De nombreux démons vont ressurgir dans la vie de Johannes lors de son parcours pour briguer le poste d’évêque de Copenhague. Du côté des deux fils, l’aîné ne parvient pas à trouver sa voie et recherche d’autres formes de spiritualité et d’engagement. Le cadet, quant à lui, paraît réussir brillamment alors qu’il ne semble jamais assez solide aux yeux de son père. Le réalisateur ne laisse pas au spectateur le temps de souffler. Dès les premiers épisodes, il est confronté de plein fouet aux turpitudes du clan Krogh, sur fond d’interrogations spirituelles et de quête de sens. Parler de religion à une société danoise largement sécularisée pourrait paraître austère. Pourtant la saga d’Adam Price a bénéficié d’un très bon accueil auprès des téléspectateurs. En filigrane, les épisodes décrivent l’Église luthérienne, une véritable institution étatique. Avec son administration locale et son approche quasi commerciale de la foi, cette entreprise doit être rentable sous peine de devoir mettre la clé sous la porte.
Des mythes et des hommes
La série s’appuie sur ce contexte politico-religieux pour bâtir la trame de l’histoire et plonger dans des réflexions plus intimes en revisitant deux mythes bibliques: Caïn et Abel, à l’image des deux fils du pasteurs, deux frères rivaux que tout semble opposer, mais surtout Abraham et Isaac.

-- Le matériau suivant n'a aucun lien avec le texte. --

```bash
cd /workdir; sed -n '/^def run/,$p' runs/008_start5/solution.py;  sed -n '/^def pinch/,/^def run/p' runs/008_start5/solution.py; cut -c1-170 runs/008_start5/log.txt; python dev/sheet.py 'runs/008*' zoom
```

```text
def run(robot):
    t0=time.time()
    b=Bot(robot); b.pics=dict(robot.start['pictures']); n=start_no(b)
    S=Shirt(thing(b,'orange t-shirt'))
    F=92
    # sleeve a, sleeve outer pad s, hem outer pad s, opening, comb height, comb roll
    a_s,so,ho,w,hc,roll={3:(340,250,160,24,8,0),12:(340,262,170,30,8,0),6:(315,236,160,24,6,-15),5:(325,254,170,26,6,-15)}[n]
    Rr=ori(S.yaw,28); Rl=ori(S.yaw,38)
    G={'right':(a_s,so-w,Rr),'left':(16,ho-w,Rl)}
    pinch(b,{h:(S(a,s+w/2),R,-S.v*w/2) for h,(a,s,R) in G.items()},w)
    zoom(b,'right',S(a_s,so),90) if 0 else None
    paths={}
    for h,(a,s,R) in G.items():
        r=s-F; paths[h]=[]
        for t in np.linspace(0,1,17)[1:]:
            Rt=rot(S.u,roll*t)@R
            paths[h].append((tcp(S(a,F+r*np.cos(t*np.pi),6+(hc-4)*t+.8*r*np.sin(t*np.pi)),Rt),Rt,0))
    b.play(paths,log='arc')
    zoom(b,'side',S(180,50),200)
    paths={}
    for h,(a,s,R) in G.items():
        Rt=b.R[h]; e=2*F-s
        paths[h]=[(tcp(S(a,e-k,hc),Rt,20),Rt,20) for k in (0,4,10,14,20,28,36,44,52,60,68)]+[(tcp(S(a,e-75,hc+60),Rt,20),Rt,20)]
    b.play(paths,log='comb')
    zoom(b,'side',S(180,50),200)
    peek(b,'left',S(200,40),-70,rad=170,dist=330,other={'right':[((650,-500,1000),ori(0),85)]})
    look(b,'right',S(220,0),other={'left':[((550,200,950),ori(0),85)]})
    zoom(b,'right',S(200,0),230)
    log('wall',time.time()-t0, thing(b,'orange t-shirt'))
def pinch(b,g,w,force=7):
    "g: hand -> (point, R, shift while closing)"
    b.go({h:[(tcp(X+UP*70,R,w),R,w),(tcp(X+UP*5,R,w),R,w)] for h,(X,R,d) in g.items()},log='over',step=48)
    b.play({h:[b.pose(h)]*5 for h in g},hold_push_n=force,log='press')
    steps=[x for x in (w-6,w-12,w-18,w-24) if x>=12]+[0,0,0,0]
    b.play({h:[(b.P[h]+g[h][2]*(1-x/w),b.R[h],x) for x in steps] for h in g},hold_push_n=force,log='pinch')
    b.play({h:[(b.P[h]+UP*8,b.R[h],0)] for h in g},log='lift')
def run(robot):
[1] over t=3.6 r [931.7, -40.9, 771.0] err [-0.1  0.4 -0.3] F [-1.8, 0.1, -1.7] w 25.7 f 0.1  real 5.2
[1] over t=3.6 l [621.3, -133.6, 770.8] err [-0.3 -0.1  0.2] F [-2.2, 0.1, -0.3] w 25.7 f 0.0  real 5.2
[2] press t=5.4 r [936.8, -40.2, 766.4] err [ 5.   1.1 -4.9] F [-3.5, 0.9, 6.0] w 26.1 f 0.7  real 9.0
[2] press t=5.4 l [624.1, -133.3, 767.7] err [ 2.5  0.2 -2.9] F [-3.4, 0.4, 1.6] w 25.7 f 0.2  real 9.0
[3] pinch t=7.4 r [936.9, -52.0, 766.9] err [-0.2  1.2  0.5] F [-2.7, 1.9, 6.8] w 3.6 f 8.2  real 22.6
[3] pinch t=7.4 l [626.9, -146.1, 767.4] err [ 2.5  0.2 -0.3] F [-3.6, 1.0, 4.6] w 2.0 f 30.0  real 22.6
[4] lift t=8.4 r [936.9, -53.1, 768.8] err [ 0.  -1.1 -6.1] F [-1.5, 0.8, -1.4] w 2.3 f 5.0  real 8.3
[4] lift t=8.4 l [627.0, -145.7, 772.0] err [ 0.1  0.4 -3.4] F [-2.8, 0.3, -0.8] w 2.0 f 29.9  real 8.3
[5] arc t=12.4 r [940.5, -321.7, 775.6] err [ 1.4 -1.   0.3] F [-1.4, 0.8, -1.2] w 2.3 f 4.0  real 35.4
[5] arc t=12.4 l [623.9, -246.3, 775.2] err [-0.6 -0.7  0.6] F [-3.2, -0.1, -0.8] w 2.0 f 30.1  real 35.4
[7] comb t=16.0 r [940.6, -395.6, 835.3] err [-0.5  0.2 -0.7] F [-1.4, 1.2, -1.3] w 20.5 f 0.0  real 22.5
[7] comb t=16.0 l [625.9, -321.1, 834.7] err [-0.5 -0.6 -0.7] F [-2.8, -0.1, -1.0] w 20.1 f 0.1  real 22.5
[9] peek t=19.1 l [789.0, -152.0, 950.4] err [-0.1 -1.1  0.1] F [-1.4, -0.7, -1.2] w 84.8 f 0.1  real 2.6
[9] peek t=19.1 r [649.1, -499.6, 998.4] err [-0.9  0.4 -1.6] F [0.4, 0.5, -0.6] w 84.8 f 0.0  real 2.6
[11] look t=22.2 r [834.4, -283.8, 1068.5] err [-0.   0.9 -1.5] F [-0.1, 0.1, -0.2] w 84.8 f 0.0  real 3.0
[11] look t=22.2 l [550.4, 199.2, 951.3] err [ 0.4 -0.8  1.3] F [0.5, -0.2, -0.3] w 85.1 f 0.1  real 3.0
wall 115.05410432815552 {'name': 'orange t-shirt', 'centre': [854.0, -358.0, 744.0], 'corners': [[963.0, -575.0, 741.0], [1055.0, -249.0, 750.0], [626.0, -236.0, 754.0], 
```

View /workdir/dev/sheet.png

En effet, la série s’attache à explorer les relations entre un père et ses fils. Ou plutôt comment un père fait l’erreur de n’aimer ses enfants qu’en proportion de leur réussite, tout en leur faisant porter le fardeau de son propre héritage. Johannes, le père, souhaitait consacrer sa vie à la peinture, mais son père l'a forcé à revêtir l’habit pastoral. À son tour, il pense pouvoir plier ses fils à sa volonté. Auguste et Christian regardent leur père comme une figure quasi divine, mais en arrivent à questionner son autorité, tout en remettant en cause leur rapport à la religion.
Le patriarcat en crise
Les figures principales de l’intrigue restent incontestablement les hommes de la famille Krogh, mais les femmes ne sont pas pour autant laissées-pour-compte. L’intrigue débute d’ailleurs par la défaite cinglante du père face à sa concurrente principale alors qu’il brigue le poste d’évêque de Copenhague. Cette dernière incarne la modernité dans une Église luthérienne sur le déclin, alors que Johannes, dépassé par la société actuelle, préfère camper sur ses positions conservatrices. «Le style féministe indigné, qui est à la mode en ce moment, me hérisse au plus haut point», dira-t-il même lorsque son fils Auguste loue la qualité du prêche d’une consœur. Les femmes semblent plus libres, plus fortes. Elles donnent le sentiment de conduire leur vie et même d’une certaine façon l’intrigue. Le patriarche, quant à lui, démontrerait presque une compréhension rétrograde de la femme au regard de ses nombreuses infidélités. Une manière d’asseoir sa domination sur sa femme, qui y concède à reculons avant de réévaluer la profondeur de la relation qui la lie à son mari.
Un rapport caricatural aux autres religions
Les repères de chacun des personnages volent en éclats et le questionnement central de cette série commence peu à peu à prendre corps. Lorsque la foi est remise en question, que les doutes l’emportent et que le terrain émotionnel n’est que sables mouvants, quel dieu entend nos plaintes? Est-ce un dieu, des dieux ou le même Dieu? Auguste cherche à déterminer quel est le point d’accroche entre l’Islam et le luthéranisme, puis il est envoyé en Afghanistan en tant qu’aumônier: qui sont les gentils? Christian se cherche et se retrouve chez des moines bouddhistes au Tibet pour déceler l’origine de sa colère. En prenant soin d’aborder toutes les formes de foi, la série peut sembler caricaturale et lisse dans son abord des autres religions, mais elle montre surtout des êtres humains qui doutent, cherchent et croient. Qui en arrivent finalement à se demander si notre humanité pourra ou peut réellement remplacer Dieu.
Un voyage en dix épisodes entre foi, quête de sens et politique, à découvrir en ligne et en streaming sur ARTE, jusqu’au 29 décembre.